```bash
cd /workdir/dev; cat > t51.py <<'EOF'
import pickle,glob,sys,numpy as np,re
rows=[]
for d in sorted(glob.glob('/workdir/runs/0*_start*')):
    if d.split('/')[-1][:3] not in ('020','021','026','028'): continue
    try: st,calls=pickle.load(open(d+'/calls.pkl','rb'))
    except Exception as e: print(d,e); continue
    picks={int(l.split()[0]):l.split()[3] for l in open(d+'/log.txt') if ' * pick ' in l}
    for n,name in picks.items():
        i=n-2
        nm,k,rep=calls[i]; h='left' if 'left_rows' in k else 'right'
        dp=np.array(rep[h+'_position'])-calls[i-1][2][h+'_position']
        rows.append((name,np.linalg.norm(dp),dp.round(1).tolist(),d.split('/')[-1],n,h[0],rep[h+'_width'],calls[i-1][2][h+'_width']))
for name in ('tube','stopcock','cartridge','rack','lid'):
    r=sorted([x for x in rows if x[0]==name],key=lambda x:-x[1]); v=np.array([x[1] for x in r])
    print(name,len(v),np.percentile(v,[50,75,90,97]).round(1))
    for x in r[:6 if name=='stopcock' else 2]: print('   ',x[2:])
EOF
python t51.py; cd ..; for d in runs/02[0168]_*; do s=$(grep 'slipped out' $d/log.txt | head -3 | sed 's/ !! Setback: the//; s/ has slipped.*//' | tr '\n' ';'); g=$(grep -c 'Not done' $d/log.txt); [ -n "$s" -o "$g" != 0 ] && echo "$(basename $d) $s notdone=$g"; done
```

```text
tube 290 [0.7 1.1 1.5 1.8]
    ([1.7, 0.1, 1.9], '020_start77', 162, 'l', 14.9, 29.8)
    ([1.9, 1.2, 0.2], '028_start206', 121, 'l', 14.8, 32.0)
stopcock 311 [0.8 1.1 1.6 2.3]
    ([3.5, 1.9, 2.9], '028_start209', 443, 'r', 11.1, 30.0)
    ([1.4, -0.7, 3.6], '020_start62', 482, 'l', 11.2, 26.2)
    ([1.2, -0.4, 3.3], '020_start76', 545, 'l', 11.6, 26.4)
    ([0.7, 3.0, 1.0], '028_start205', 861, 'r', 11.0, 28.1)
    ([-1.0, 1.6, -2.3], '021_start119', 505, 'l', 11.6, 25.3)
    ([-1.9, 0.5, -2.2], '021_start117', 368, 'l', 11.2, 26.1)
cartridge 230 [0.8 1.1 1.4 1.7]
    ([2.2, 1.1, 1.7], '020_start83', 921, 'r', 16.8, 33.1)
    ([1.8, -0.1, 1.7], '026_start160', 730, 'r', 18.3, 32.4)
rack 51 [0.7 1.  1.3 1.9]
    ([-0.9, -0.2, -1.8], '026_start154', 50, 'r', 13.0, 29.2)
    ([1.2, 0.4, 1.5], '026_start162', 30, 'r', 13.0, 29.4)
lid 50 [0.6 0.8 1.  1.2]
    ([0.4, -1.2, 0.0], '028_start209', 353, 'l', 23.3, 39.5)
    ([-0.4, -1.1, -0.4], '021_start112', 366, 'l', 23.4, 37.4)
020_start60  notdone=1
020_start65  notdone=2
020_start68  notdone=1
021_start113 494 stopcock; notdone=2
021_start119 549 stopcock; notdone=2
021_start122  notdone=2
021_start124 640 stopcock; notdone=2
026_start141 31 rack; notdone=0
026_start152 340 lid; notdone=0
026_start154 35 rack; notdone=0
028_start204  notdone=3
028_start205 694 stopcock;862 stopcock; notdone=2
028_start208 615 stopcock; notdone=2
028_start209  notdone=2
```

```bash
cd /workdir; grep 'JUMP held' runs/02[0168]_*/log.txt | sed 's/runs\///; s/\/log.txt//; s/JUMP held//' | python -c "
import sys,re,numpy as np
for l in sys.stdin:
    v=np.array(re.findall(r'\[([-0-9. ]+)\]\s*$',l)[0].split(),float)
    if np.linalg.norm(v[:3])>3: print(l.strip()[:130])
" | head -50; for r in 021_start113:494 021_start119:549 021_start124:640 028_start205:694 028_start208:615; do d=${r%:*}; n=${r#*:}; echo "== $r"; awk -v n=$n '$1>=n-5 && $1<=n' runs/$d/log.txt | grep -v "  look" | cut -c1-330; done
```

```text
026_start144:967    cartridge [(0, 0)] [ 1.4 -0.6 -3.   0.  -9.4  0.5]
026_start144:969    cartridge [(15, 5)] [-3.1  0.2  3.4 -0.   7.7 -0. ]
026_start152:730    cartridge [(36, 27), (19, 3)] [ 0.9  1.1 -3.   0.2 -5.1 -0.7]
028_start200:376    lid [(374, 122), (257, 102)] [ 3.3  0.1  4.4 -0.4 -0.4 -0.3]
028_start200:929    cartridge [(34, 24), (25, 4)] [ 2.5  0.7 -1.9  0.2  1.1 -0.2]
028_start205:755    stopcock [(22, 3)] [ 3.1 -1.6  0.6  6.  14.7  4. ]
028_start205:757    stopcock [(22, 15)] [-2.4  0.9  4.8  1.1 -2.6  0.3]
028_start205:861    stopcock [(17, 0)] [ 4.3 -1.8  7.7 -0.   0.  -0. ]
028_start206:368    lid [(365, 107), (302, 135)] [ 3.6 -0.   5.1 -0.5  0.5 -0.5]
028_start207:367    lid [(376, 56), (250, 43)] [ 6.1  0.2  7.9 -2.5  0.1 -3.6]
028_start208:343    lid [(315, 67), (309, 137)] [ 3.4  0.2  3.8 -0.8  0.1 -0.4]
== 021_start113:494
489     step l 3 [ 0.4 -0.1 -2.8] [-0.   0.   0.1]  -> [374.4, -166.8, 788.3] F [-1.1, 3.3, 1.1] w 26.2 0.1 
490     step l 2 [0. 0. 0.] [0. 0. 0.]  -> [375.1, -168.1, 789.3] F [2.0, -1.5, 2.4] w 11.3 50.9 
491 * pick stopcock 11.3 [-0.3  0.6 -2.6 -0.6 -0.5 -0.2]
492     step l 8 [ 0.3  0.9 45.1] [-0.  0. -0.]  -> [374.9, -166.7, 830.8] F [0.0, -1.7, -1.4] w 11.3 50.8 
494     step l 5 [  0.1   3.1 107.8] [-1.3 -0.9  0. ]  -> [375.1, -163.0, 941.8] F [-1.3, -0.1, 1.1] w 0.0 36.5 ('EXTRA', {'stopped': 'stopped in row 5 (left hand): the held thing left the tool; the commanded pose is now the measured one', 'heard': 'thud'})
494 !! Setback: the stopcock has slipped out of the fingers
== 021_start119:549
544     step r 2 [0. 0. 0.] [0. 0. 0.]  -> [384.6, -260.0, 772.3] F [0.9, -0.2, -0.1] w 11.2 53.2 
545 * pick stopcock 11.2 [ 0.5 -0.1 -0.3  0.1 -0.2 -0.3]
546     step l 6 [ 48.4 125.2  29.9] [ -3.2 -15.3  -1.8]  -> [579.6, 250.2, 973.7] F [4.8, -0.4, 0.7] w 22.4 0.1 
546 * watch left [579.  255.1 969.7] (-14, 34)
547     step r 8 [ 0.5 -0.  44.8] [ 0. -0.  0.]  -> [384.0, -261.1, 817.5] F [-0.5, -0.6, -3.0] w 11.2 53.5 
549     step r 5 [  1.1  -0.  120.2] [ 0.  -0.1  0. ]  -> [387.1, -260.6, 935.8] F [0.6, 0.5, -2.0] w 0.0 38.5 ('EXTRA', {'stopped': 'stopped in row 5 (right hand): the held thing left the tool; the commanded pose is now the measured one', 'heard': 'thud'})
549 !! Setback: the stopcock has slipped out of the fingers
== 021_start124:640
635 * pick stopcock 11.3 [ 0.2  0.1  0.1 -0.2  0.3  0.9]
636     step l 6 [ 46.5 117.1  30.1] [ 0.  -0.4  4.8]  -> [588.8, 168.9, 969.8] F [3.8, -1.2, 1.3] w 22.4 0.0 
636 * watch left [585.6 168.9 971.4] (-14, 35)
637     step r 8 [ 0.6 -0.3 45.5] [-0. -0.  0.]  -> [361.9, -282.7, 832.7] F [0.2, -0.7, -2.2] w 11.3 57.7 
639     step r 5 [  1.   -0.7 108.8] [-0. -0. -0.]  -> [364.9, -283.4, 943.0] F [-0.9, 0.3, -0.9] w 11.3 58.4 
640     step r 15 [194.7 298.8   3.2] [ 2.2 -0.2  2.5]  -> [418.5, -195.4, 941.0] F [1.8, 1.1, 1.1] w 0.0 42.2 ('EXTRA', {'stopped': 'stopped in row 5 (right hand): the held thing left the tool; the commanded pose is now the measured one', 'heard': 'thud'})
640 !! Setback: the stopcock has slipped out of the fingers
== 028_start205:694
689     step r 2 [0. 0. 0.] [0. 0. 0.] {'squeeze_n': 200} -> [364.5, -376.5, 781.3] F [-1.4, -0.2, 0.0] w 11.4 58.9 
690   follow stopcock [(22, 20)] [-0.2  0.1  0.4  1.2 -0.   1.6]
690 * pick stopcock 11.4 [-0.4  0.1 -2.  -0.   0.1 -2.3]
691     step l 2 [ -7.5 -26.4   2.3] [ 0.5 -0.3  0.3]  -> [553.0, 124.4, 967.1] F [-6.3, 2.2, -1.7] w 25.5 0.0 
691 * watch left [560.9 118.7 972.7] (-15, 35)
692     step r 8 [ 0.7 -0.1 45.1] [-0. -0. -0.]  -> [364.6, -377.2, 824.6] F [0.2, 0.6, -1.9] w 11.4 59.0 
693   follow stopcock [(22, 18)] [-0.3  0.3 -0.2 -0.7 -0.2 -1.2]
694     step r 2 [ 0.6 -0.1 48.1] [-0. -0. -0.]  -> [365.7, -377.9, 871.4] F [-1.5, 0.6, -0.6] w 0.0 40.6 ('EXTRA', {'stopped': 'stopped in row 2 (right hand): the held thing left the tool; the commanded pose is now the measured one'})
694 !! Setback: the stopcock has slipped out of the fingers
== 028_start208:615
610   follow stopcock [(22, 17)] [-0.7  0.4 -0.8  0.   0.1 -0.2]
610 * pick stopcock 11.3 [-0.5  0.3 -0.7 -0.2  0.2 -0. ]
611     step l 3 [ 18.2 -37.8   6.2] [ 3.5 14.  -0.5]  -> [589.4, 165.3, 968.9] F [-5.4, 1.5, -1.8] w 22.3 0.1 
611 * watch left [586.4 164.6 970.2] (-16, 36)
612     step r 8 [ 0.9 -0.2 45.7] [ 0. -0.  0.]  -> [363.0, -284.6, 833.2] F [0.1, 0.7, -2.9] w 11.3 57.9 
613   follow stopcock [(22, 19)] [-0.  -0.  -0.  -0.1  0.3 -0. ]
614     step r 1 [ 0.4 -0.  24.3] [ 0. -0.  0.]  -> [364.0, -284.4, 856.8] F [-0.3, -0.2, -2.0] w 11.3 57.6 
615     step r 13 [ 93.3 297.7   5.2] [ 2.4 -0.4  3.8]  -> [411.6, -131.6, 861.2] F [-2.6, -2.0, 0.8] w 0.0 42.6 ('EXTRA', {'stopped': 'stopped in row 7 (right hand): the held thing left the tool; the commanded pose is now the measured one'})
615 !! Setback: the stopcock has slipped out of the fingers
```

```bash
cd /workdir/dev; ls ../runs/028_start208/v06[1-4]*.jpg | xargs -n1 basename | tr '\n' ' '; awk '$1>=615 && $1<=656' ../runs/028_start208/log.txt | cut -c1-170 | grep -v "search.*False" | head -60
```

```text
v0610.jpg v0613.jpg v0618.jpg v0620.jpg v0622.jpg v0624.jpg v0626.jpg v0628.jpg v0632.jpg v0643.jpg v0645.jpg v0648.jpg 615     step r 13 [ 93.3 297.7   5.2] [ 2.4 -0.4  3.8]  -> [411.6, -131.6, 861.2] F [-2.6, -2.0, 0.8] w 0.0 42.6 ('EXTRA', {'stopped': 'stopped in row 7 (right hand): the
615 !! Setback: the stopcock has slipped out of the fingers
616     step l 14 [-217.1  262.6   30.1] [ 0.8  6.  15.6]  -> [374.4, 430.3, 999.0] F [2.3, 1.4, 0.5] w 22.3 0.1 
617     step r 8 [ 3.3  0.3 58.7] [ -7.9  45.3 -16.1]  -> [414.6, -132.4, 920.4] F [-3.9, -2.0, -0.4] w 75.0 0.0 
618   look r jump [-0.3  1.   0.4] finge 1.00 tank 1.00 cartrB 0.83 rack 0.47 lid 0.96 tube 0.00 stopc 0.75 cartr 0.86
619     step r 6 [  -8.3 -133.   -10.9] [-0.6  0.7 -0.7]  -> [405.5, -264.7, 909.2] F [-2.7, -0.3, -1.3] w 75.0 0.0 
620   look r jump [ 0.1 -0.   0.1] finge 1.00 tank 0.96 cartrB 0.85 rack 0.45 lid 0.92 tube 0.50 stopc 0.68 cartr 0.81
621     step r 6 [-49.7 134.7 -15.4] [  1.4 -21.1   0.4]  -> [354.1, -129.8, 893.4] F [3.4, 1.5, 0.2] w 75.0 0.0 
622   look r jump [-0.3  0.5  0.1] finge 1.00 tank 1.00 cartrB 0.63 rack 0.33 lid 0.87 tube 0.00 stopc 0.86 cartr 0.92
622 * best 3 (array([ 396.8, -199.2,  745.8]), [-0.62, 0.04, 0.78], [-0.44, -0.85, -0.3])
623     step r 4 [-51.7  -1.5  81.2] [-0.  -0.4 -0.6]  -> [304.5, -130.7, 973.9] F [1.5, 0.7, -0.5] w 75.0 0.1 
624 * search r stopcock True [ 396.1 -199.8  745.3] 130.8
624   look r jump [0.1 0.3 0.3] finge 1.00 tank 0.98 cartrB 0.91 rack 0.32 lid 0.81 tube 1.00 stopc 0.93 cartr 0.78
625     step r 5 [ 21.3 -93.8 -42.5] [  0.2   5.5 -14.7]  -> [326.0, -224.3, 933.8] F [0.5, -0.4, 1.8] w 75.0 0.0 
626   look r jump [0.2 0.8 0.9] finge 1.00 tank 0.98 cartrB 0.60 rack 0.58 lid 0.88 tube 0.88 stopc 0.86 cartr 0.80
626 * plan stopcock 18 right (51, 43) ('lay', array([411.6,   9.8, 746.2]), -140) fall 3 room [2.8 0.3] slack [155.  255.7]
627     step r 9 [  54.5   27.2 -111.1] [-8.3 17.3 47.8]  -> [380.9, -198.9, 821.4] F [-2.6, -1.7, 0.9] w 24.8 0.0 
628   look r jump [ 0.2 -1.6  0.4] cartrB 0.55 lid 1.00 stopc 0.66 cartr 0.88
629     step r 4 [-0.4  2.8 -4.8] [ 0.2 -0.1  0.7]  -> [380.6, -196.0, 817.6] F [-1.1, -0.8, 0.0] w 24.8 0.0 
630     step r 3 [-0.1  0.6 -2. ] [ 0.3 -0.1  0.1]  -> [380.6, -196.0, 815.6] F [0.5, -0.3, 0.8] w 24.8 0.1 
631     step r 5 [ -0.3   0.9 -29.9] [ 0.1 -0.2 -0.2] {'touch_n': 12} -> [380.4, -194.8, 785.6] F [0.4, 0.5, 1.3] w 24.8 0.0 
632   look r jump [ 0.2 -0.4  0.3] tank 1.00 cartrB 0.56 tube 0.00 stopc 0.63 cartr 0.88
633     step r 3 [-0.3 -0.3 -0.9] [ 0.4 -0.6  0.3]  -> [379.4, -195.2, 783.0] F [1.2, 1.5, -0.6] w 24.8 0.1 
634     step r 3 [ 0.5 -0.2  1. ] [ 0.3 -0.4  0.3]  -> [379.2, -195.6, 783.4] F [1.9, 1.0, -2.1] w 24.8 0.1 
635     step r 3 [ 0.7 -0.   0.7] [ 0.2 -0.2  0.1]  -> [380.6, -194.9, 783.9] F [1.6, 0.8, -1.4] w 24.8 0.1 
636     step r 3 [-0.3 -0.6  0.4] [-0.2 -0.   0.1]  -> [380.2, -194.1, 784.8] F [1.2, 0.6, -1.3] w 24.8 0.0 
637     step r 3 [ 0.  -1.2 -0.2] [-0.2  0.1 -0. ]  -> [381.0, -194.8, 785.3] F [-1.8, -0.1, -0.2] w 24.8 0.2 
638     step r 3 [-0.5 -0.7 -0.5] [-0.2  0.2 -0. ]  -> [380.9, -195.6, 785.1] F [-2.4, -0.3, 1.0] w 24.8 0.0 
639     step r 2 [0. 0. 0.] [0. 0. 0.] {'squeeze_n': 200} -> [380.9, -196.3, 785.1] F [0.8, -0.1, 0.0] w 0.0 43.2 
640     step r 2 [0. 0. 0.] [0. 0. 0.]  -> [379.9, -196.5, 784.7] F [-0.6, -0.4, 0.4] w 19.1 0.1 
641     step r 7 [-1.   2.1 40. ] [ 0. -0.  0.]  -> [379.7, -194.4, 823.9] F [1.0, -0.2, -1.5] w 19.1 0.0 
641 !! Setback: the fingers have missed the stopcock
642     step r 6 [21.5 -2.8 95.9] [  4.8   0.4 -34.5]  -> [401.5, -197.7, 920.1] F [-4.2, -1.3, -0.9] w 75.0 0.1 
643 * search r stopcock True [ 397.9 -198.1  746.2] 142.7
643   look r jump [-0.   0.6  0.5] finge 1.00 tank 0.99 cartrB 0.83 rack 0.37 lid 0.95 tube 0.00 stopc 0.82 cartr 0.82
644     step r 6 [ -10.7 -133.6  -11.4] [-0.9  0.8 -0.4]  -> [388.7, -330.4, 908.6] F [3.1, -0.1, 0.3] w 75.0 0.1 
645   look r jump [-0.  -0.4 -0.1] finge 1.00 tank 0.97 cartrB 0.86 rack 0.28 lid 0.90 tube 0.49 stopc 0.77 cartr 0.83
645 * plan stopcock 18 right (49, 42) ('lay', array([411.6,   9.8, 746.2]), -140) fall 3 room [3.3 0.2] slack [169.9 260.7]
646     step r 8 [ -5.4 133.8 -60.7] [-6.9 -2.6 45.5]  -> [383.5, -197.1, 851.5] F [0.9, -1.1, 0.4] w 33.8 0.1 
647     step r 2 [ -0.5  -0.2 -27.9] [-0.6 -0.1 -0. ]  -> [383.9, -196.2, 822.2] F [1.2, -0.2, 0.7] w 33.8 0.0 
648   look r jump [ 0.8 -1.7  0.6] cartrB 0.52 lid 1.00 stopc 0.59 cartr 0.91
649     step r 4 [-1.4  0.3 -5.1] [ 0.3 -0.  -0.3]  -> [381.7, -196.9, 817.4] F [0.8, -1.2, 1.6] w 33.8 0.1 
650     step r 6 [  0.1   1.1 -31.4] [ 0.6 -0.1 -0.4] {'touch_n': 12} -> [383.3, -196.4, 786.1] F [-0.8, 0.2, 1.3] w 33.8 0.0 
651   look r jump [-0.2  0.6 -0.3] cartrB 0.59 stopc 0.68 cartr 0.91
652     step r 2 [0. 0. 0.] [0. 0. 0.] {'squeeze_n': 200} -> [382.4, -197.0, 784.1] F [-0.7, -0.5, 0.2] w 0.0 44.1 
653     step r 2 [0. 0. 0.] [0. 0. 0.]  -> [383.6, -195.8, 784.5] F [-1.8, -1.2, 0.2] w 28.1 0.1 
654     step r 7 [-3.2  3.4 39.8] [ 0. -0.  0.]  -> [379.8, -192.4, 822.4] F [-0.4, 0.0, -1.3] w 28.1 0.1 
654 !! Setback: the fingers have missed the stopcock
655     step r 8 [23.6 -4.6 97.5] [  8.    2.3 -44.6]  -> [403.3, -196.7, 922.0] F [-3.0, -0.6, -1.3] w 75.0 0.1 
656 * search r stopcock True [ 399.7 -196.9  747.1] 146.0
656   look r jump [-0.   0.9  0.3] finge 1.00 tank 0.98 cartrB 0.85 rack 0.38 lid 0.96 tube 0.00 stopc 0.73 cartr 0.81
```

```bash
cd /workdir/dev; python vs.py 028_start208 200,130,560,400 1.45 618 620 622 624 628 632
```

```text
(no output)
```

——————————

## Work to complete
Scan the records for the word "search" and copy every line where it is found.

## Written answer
cd /workdir/dev; ls ../runs/028_start208/v06[1-4]*.jpg | xargs -n1 basename | tr '\n' ' '; awk '$1>=615 && $1<=656' ../runs/028_start208/log.txt | cut -c1-170 | grep -v "search.*False" | head -60
624 * search r stopcock True [ 396.1 -199.8  745.3] 130.8
643 * search r stopcock True [ 397.9 -198.1  746.2] 142.7
656 * search r stopcock True [ 399.7 -196.9  747.1] 146.0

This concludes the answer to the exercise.